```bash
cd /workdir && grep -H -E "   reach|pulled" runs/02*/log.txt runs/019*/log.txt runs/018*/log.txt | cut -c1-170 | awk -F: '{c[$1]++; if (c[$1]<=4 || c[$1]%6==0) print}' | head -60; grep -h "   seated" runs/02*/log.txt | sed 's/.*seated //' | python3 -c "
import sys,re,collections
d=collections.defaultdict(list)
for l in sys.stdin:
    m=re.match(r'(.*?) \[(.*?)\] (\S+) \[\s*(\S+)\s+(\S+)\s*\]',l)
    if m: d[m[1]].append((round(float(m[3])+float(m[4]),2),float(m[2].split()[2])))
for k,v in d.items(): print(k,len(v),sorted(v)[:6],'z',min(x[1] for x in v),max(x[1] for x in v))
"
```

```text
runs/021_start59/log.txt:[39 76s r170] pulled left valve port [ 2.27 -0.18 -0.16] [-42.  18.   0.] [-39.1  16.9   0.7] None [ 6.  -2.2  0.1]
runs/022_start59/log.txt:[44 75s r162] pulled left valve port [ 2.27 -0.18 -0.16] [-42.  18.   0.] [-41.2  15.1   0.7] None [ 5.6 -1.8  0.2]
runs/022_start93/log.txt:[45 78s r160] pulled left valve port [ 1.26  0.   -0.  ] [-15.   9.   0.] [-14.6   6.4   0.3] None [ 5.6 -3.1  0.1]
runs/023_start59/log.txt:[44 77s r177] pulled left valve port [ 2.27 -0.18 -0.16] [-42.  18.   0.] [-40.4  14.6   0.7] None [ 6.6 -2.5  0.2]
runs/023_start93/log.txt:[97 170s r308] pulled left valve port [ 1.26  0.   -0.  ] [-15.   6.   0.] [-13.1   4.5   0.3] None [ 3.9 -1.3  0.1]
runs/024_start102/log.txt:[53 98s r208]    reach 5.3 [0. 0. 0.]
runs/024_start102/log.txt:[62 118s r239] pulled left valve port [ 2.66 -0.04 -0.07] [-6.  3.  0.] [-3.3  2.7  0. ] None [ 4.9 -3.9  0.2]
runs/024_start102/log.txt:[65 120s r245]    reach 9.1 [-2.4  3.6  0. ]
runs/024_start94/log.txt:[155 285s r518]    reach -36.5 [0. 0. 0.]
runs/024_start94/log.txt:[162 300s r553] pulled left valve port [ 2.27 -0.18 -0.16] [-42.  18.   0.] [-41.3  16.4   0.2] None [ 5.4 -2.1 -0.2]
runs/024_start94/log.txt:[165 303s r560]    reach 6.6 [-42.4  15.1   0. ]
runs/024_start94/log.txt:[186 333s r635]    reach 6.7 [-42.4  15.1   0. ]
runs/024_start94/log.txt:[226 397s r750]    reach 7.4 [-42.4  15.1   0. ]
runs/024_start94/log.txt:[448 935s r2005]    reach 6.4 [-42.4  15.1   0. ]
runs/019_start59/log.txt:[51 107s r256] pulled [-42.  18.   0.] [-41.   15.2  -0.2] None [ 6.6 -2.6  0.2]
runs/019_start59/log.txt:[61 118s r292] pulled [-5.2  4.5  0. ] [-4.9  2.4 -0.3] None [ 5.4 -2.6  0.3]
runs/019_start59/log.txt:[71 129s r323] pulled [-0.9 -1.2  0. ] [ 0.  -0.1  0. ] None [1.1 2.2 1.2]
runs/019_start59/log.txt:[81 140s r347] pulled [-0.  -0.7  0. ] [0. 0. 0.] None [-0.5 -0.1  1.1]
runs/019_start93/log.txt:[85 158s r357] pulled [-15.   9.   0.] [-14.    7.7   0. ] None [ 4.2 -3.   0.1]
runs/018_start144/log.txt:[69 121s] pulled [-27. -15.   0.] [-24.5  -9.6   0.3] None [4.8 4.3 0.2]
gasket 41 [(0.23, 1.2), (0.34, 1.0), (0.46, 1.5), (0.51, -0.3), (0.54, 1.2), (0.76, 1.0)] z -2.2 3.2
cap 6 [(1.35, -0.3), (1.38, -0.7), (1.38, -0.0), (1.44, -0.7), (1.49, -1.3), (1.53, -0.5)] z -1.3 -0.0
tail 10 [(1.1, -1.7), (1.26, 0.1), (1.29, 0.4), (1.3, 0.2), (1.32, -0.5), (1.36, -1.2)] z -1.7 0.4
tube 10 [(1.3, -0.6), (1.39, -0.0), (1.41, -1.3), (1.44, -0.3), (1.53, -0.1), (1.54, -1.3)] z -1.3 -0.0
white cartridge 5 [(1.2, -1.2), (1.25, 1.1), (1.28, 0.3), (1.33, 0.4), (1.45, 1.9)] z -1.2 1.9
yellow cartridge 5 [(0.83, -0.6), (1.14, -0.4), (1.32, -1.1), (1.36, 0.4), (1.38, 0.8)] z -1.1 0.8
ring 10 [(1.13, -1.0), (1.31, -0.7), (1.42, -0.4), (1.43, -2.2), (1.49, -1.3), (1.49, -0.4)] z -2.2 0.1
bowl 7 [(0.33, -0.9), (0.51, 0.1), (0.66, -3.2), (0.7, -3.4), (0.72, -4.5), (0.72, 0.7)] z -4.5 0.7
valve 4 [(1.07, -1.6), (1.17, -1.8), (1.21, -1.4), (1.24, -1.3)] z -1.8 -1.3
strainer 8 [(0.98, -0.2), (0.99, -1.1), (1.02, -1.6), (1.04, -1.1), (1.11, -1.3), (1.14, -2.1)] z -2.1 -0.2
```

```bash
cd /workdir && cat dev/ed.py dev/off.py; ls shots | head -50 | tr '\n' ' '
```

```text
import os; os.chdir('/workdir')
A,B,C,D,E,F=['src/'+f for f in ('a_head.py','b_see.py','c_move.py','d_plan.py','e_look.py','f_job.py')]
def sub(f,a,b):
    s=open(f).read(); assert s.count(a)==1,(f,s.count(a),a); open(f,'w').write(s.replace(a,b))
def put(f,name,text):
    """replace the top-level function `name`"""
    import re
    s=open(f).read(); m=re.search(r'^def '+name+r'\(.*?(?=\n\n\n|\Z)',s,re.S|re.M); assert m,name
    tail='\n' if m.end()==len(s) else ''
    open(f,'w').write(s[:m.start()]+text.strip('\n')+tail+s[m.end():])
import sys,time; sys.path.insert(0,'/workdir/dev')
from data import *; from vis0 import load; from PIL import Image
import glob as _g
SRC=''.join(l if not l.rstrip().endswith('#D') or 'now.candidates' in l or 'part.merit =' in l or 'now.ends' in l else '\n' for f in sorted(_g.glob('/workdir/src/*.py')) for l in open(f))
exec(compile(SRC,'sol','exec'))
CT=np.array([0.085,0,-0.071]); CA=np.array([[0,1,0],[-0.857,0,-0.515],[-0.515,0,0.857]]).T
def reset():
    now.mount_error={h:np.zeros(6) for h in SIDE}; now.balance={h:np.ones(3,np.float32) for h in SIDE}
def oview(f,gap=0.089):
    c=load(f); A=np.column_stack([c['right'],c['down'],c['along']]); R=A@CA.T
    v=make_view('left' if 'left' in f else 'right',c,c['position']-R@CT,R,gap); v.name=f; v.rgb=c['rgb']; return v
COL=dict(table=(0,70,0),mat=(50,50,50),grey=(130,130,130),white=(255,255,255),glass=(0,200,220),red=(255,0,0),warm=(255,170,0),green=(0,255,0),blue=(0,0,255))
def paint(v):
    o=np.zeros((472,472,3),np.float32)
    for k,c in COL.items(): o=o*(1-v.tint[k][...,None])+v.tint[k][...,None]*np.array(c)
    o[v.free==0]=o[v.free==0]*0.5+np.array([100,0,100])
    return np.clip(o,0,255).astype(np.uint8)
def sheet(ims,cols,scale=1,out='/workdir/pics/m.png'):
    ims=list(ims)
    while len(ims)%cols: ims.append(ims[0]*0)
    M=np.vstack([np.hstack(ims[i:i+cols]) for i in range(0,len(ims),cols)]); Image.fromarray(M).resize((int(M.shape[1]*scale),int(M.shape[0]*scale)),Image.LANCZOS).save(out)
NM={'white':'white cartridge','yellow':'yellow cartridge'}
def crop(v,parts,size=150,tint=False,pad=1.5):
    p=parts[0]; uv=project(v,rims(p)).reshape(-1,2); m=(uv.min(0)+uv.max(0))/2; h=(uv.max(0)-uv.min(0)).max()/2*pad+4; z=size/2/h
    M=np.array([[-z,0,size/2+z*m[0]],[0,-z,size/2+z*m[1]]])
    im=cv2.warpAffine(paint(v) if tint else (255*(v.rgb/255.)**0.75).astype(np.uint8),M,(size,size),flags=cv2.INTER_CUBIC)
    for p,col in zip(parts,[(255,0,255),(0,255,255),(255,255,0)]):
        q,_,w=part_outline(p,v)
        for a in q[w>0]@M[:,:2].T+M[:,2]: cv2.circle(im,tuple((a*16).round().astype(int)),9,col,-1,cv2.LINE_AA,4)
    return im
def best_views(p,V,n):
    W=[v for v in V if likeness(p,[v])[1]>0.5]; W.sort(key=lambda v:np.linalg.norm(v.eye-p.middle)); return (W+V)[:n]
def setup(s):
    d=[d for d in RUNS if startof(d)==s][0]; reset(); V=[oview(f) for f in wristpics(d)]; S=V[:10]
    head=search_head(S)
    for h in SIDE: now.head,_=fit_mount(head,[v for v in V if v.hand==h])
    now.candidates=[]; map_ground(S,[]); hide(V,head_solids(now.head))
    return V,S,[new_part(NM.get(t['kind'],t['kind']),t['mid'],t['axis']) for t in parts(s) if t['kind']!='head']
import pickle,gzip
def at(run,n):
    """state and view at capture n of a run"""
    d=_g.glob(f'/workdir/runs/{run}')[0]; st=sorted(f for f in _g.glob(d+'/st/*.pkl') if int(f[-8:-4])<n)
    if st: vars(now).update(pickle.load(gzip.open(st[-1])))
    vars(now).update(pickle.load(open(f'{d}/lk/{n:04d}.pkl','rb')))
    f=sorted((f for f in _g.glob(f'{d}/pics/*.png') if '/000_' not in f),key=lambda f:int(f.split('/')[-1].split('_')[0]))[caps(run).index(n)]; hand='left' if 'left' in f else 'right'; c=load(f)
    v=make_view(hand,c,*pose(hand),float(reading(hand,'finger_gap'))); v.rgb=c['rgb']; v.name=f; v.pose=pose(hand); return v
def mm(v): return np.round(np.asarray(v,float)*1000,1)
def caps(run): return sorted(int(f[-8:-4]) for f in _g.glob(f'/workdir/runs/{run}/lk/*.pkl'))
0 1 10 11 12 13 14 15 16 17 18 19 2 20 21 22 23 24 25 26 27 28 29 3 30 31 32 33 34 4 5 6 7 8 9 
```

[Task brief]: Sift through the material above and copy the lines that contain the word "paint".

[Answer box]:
def paint(v):
    im=cv2.warpAffine(paint(v) if tint else (255*(v.rgb/255.)**0.75).astype(np.uint8),M,(size,size),flags=cv2.INTER_CUBIC)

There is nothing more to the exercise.